Many business owners don’t get started putting money away for retirement than for most other professions because:
- Money is lean in the early years, thus they don’t begin a habit of saving right from the start.
- The business is hungry. There is always something that is calling for more cash.
- Most business owners start their business by acquiring substantial debt.
- Most business owners are so engrossed with starting and running their company that they haven’t taken the time to research where they would save money even if they could.
- Many business owners who can and would save money for retirement don’t want to use tax-qualified plans because funding a plan for themselves means that they usually need to fund it for their employees as well.

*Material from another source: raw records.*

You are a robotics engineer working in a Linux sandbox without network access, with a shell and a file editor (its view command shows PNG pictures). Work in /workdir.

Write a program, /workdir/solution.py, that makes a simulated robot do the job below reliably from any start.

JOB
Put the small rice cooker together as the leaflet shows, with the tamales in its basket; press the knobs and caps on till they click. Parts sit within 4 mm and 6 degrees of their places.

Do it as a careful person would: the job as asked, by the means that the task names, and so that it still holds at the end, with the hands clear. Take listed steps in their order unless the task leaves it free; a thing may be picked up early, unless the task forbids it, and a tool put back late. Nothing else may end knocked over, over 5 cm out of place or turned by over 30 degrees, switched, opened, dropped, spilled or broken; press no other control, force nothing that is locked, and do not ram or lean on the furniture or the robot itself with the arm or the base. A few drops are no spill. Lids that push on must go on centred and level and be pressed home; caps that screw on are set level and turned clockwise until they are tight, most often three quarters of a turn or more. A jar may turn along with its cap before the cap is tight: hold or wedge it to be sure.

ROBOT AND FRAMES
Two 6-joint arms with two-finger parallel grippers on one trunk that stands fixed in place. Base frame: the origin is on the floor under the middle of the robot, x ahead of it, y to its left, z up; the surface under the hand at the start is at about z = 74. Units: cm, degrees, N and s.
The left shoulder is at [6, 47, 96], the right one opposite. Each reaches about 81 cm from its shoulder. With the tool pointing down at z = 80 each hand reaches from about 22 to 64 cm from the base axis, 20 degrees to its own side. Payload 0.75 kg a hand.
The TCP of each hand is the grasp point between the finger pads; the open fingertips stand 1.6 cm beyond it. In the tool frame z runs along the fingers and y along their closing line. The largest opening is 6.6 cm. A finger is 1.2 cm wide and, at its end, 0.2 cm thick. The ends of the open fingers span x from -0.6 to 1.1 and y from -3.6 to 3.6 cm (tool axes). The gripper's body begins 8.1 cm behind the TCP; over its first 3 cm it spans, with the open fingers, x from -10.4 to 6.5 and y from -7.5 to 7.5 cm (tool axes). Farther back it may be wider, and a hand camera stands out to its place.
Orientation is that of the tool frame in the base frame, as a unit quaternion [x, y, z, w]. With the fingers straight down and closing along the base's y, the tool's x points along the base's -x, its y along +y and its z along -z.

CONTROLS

Index Universal Life Insurance is the perfect retirement solution for business owners because it overcomes all of the obstacles above:
- Index Universal Life Insurance can provide Tax-Free income if it is properly funded.
- Business owners need life insurance to cover their business debt and to provide for their families if they were to die.
- Since Index Universal Life Insurance is not considered a tax-qualified plan according to the IRS, there is no requirement for the business owner to fund a similar plan for his or her employees.
- It’s simple and easy. There are no separate record keeping or tax forms required (Uncle Sam doesn’t even know when an individual policy exists).
- It provides instant liquidity (for pennies on the dollar) to the owner’s heirs or estate if the owner decides to keep the business until his or her death.
- Cash value can be treated as Asset to the company.
- It has NO age or income requirements for contributions (you can start this for your children or grandchildren the week after they are born and let it accumulate during all those additional decades of their lives.
- It grows without annual taxation.
- The money can be accessed tax-free.
- It is incredibly flexible since you decide the payment methods.
- The actual cost of insurance is very inexpensive because it is based on the age of the child.
- You decide when (if ever) to transfer ownership to the child.
Index Universal Life Insurance is the perfect option for your children or grandchildren.
This could be the greatest gift a parent or grandparent could bestow upon the next generation. A gift your kid will never be able to repay. A gift that will produce a harvest long after you are gone. A gift that could make a difference in the lives of thousands if your child or grandchild follows the principle set forth above.
Conclusion: Why wait? By using the Indexed Universal Life (IUL) Insurance, you never have to factor in any negative numbers (it’s contractually guaranteed to NEVER have a negative return. EVER). Not in a year. No matter how much a stock market goes down. The worst you can do in any given year is zero percent increase.